Groundbreaking ketiga di IKN Nusantara itu terdiri dari 12 investor dengan total nilai investasi sebesar Rp10 triliun.

"Insyaallah minggu depan, sekitar 20-an (20 Desember 2023), mudah-mudahan. Kalau jadwal tentunya saya akan ikut dari Istana, bagaimana jadwal Bapak Presiden (Jokowi)," ucap Deputi Bidang Pendanaan dan Investasi Otorita IKN Agung Wicaksono di sela-sela Workshop Financial Center IKN di Hotel Ritz Carlton, Jakarta Selatan, Senin (11/12).

"Kita berharap semaksimal mungkin bisa tercapai (groundbreaking IKN di Desember 2023) karena mungkin sebagian juga sudah ada yang libur. Tapi kita maksimal dulu sebelum libur harus ada groundbreaking, sebelum liburan," sambungnya.
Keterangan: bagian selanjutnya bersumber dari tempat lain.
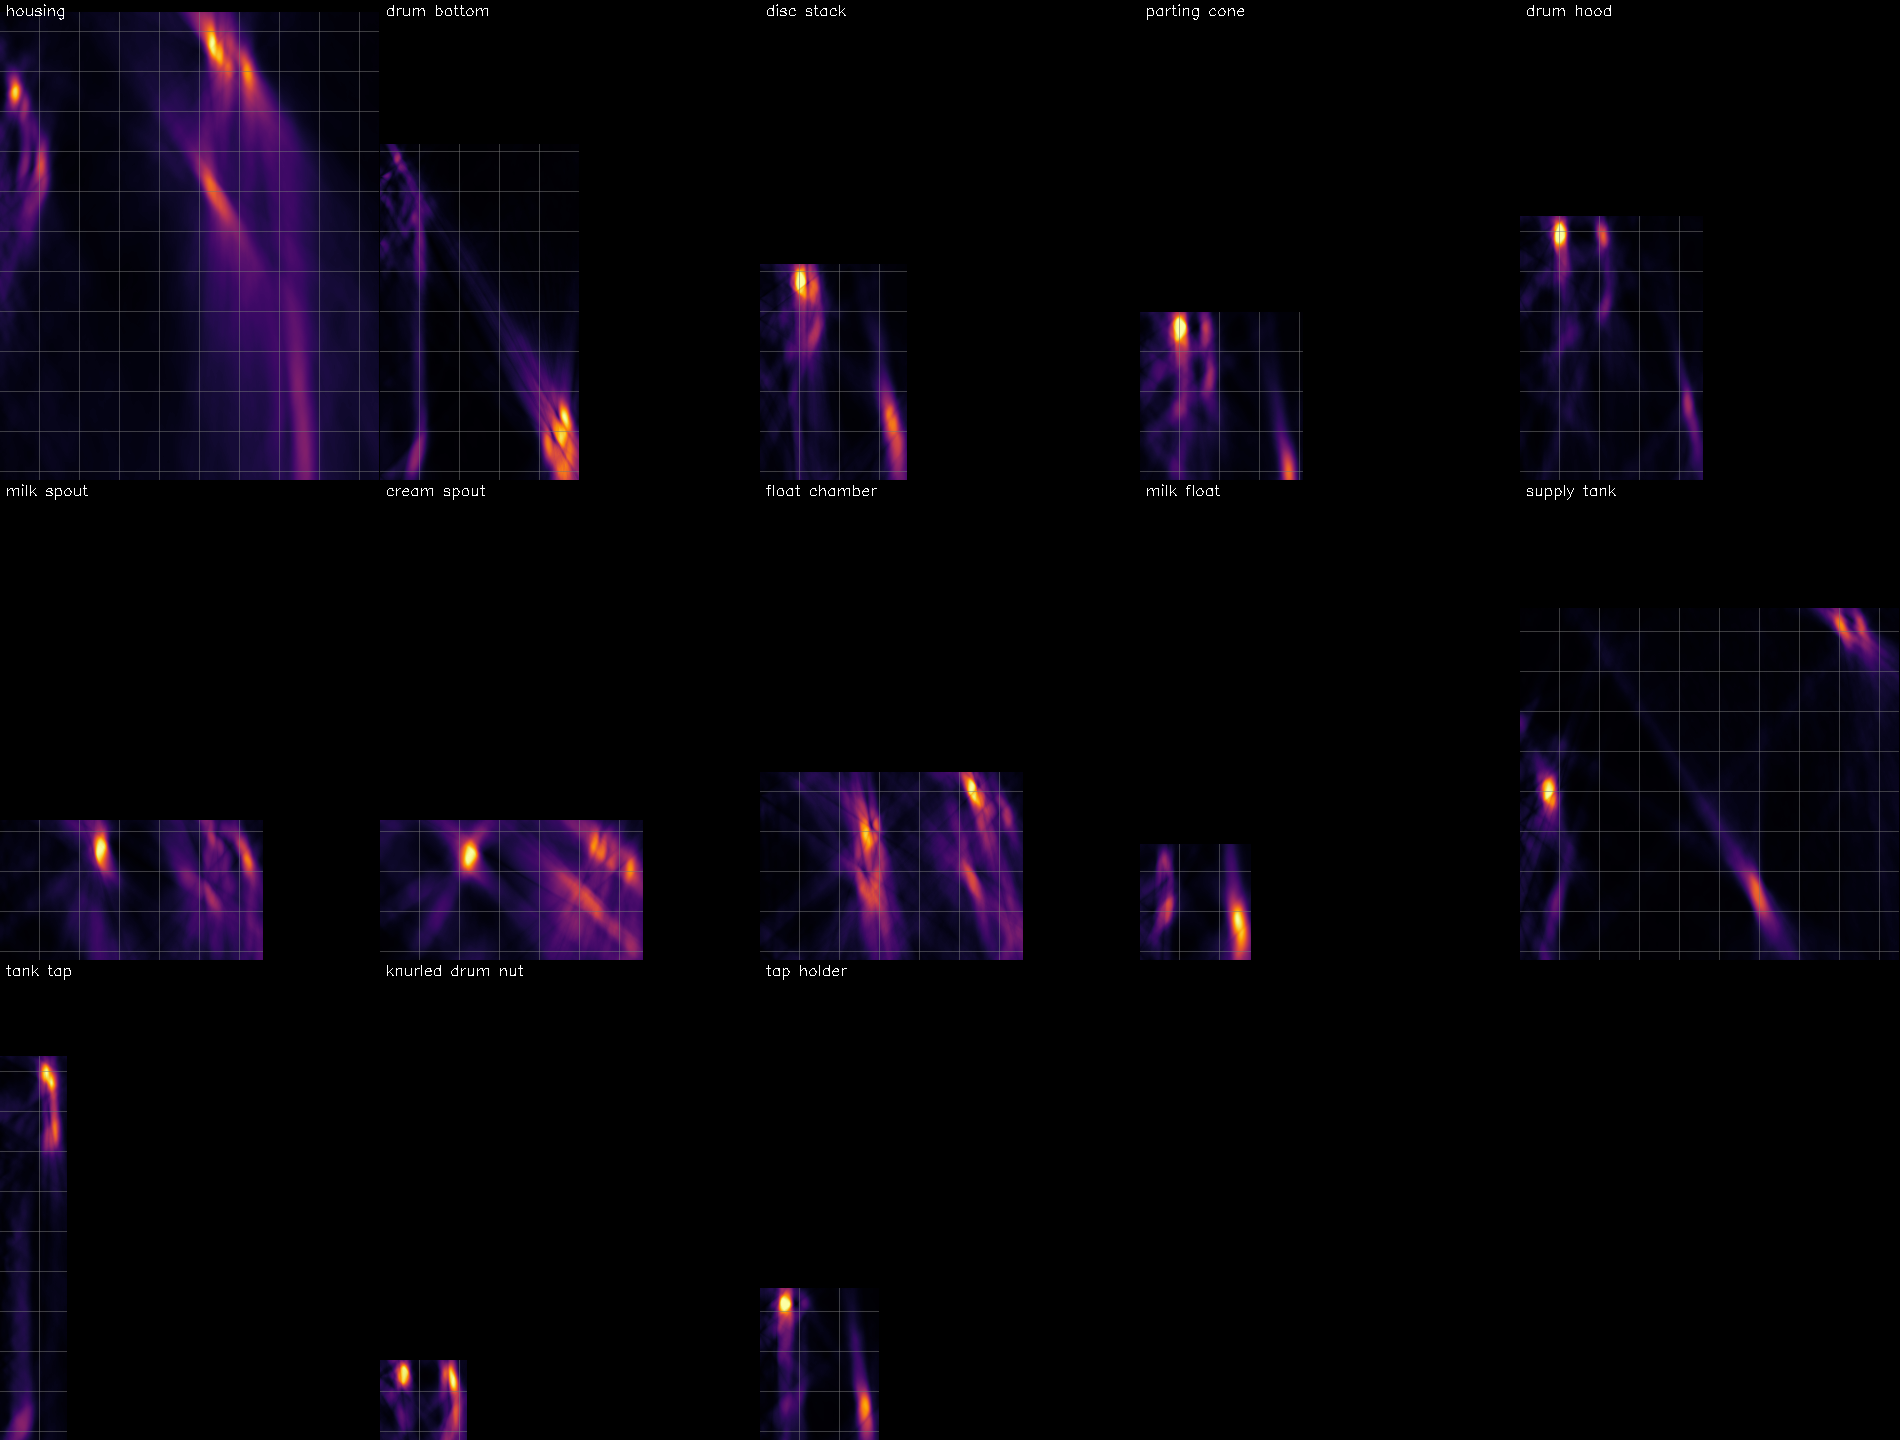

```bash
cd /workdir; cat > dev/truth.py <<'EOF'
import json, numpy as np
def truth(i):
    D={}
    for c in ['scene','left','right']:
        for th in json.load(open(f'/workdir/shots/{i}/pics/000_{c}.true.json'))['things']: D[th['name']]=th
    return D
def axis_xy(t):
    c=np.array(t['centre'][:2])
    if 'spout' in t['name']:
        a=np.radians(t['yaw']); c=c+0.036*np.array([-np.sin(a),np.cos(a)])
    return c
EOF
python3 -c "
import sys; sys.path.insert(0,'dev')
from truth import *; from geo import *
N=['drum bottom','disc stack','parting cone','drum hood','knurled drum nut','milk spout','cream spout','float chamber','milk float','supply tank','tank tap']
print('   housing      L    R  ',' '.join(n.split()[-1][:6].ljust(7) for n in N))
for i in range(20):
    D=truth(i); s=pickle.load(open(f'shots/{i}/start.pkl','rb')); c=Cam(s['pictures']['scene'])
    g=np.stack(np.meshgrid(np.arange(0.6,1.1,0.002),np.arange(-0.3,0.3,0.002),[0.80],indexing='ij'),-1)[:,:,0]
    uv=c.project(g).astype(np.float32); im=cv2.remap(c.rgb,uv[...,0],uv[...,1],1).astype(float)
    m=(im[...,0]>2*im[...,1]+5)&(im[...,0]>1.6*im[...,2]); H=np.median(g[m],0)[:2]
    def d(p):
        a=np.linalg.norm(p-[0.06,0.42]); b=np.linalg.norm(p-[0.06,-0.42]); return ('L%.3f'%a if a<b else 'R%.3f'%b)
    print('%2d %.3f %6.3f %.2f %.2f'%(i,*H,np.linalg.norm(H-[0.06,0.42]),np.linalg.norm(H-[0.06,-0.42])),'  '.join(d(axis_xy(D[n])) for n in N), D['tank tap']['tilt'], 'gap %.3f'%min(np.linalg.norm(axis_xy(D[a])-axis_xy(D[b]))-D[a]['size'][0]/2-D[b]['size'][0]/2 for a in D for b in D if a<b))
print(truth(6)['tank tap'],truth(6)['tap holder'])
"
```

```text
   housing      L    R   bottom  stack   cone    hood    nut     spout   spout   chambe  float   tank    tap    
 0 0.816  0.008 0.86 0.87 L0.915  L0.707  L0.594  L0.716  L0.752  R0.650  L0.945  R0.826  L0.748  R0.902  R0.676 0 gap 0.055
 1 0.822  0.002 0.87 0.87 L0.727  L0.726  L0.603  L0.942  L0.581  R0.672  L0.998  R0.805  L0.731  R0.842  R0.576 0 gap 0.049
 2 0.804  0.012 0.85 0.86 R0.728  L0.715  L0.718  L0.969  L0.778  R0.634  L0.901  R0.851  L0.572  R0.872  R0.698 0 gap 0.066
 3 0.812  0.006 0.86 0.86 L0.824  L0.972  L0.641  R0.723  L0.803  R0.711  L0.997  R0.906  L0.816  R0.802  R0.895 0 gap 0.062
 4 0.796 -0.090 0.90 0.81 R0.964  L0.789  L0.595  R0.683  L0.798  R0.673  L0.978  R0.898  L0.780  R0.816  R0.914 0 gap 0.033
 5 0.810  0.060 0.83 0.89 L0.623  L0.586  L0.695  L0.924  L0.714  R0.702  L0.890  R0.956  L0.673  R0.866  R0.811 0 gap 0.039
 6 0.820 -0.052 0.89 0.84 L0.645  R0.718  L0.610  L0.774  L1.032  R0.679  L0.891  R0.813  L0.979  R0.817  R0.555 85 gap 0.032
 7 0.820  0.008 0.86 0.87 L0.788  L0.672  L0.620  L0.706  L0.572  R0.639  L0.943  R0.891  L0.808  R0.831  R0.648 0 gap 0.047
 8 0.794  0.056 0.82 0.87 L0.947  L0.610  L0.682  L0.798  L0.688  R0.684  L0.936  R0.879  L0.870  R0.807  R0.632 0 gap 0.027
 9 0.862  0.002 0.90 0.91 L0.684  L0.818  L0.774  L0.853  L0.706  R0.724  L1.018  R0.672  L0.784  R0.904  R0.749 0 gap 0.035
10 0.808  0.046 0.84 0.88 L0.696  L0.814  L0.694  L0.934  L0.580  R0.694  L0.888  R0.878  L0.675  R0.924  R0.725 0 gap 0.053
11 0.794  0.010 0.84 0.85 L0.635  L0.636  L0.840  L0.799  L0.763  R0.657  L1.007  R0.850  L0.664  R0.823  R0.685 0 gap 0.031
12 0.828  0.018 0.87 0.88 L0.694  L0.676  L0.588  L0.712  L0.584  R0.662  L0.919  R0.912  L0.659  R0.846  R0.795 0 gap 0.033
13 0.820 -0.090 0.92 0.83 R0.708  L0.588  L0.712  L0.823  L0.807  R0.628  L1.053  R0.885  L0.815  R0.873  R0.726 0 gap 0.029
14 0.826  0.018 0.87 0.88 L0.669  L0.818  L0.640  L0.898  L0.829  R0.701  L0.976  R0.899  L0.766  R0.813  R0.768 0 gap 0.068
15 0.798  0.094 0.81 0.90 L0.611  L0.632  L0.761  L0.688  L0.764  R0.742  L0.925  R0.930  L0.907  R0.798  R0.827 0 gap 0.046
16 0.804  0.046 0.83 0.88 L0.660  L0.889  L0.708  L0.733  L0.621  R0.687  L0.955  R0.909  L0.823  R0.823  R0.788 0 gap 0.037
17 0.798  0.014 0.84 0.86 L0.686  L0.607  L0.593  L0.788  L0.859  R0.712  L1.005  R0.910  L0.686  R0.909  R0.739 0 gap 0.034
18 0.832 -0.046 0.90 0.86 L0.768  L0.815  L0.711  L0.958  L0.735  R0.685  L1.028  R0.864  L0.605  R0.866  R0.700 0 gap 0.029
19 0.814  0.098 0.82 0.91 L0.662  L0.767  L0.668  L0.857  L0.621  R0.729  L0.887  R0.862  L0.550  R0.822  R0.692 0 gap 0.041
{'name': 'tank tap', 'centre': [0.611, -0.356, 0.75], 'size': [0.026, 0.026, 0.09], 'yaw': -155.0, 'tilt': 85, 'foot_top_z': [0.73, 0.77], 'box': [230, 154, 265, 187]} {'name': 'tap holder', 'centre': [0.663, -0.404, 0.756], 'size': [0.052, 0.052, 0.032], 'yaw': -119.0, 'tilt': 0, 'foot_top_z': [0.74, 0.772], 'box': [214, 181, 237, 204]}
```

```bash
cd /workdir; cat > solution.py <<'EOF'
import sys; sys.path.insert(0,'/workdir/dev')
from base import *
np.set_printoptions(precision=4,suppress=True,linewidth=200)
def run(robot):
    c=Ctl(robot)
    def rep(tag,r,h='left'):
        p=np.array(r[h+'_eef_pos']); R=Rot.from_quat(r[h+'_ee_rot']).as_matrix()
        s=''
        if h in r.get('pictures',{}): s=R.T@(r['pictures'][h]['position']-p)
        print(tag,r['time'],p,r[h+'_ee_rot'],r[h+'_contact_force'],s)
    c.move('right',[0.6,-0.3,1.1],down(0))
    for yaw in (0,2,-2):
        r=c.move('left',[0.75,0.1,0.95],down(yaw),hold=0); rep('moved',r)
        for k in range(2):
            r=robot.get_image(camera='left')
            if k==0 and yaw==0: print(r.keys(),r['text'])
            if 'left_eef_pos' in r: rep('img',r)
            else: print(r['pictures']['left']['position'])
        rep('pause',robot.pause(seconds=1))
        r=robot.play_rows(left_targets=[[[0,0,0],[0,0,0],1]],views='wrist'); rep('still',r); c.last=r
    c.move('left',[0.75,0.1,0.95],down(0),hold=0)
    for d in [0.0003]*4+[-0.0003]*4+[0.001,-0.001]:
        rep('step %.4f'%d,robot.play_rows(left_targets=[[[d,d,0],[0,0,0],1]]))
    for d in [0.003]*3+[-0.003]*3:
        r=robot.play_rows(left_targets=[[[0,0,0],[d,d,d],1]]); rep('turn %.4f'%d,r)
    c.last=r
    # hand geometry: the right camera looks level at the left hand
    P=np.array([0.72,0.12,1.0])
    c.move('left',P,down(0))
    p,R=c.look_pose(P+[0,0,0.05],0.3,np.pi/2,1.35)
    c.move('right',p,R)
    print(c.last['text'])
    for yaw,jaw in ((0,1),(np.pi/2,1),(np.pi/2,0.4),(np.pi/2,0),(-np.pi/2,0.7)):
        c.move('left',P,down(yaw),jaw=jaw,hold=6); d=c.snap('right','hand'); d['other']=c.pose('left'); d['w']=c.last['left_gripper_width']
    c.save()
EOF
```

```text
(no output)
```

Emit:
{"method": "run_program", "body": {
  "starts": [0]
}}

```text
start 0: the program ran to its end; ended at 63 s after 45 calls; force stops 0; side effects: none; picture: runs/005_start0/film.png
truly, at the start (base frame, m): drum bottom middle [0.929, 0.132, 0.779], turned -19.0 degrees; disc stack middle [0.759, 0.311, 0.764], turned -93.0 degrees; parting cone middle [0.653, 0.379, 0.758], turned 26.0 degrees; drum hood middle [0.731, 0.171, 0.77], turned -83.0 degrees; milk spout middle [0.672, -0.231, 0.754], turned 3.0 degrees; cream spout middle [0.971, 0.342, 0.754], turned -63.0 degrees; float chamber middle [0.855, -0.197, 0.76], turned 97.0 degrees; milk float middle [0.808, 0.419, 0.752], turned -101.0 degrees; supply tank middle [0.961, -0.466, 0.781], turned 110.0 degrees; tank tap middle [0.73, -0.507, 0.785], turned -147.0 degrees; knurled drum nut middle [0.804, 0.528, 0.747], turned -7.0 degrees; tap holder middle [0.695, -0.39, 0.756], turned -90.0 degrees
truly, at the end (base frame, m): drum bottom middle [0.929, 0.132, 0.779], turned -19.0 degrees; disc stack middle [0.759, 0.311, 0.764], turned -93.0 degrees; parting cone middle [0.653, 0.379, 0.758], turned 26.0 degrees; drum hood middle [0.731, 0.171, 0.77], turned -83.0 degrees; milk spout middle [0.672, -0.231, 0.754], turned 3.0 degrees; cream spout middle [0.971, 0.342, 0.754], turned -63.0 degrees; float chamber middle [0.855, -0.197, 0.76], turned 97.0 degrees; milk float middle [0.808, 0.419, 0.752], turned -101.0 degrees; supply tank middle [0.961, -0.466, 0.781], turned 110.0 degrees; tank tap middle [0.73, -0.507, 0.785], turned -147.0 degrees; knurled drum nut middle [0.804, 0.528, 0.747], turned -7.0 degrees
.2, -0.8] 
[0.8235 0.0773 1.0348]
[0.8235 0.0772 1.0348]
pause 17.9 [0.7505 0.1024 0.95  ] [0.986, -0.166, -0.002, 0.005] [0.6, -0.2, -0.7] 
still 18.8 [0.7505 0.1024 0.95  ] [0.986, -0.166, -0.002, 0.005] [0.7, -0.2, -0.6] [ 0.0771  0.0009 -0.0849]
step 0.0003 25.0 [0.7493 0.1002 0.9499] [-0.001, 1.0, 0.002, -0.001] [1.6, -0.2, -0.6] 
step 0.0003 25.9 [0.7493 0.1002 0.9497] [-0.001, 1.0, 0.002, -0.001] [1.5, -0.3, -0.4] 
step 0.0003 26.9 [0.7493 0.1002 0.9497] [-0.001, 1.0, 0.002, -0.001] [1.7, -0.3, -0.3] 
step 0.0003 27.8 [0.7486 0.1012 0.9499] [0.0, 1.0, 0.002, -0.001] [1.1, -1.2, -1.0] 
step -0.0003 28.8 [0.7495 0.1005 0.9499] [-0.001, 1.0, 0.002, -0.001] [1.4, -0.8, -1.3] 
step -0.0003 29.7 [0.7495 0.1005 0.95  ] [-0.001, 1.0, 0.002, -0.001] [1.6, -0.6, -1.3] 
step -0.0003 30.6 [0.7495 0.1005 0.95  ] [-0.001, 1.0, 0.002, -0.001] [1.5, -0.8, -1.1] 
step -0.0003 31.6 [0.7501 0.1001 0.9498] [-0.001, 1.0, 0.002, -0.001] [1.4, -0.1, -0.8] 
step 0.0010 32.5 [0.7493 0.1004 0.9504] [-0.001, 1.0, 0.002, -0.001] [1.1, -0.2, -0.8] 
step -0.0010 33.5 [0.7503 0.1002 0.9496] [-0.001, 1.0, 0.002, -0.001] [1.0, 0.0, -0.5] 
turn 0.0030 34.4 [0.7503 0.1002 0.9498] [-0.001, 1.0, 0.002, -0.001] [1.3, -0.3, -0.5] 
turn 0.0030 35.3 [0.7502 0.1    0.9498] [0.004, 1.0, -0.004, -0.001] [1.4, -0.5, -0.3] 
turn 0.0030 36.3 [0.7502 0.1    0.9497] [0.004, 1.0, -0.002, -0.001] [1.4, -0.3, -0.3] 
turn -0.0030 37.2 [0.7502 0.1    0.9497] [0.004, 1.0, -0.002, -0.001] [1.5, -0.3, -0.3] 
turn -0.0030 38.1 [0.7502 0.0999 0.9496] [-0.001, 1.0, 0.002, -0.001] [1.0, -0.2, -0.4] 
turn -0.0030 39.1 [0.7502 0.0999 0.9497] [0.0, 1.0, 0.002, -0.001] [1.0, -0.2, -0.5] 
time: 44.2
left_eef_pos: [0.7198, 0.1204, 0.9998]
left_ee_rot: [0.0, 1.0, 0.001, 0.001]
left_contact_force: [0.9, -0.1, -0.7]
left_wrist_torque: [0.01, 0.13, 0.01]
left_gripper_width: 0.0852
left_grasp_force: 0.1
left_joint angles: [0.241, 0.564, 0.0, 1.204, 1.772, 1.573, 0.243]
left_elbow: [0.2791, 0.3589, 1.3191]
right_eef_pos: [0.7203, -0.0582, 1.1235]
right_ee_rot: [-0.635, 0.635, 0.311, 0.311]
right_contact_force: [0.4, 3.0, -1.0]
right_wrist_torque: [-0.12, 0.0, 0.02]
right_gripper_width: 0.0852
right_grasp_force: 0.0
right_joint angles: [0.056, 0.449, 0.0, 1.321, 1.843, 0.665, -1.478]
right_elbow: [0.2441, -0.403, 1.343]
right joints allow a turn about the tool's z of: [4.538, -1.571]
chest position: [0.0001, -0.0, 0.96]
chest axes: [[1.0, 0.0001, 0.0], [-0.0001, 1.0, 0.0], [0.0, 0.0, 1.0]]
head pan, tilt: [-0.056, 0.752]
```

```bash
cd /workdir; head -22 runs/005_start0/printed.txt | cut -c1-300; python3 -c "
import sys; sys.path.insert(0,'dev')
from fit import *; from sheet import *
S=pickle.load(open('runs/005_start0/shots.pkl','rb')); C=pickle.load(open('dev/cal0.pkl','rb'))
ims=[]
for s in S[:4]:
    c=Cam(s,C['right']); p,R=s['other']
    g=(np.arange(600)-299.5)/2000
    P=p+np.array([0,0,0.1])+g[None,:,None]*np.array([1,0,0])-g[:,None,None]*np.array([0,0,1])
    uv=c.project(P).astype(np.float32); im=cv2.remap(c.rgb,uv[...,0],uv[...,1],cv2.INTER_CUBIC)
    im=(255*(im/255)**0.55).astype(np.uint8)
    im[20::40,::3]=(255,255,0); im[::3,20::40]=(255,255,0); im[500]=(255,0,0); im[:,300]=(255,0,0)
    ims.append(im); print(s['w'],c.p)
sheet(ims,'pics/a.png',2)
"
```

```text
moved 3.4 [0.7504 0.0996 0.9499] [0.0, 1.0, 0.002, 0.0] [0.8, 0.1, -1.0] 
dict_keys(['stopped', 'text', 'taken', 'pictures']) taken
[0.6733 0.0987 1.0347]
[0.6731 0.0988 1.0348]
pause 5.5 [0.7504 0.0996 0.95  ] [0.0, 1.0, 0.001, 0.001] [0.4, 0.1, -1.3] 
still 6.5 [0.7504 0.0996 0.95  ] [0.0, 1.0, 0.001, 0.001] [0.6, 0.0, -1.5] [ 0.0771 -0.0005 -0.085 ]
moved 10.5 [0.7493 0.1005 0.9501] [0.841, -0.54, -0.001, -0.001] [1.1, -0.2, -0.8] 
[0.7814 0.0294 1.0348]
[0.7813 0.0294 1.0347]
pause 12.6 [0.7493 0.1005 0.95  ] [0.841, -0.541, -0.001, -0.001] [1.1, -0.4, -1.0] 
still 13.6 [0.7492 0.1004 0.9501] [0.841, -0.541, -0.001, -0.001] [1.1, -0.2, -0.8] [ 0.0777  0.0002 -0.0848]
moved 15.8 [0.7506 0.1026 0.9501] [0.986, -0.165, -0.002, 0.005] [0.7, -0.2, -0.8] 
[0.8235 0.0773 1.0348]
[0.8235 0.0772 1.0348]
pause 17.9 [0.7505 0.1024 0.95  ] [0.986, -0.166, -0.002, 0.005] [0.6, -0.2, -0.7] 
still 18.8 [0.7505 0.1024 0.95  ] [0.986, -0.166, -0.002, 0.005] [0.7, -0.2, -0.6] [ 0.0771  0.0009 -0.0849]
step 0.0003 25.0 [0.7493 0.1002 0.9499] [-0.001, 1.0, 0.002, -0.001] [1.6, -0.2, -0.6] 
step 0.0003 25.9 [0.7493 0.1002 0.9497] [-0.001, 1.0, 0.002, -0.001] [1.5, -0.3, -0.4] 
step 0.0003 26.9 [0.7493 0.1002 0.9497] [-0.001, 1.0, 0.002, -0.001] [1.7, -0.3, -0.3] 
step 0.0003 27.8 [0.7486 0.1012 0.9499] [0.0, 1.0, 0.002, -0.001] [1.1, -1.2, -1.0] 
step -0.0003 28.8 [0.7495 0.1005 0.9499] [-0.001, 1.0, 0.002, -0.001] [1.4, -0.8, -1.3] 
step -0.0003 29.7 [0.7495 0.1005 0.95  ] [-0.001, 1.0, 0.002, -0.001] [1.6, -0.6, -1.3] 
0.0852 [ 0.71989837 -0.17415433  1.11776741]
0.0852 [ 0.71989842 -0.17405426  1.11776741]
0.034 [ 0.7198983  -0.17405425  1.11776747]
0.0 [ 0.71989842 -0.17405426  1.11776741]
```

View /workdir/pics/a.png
Agung merinci tiga sektor utama proyek yang akan di-groundbreaking pekan depan.

Pertama, sektor hijau. Ia menyebut peletakan batu pertama di Desember 2023 ini akan mencakup proyek-proyek mengusung green forest city hingga reforestasi.

Kedua, Agung mengatakan ada investasi yang sifatnya menguatkan Kawasan Inti Pusat Pemerintahan (KIPP) di IKN. Ini termasuk hotel hingga rumah sakit pemerintah.

"Bentuknya mulai dari properti hunian, hotel, dan juga di situ akan ada RS. Kali ini pemerintah yang membangun (rumah sakit)," tuturnya.

"Kita sudah ada tiga RS swasta yang groundbreaking, kali ini pemerintah, dan kita juga sudah melakukan pembagian antara 4 RS ini bidangnya apa saja. Kan ada 8 penyakit yang harus diwaspadai, nah mudah-mudahan 4 RS ini bisa meng-cover empat (penyakit)," imbuh Agung.

Ketiga, ia mengatakan bakal ada groundbreaking gedung dari lembaga-lembaga pemerintah. Agung membocorkan akan ada peletakan batu pertama pembangunan kantor Lembaga Penjamin Simpanan (LPS) di IKN.

Selain itu, ia berharap bangunan dari kementerian/lembaga (K/L) di sektor pertahanan bisa segera digarap.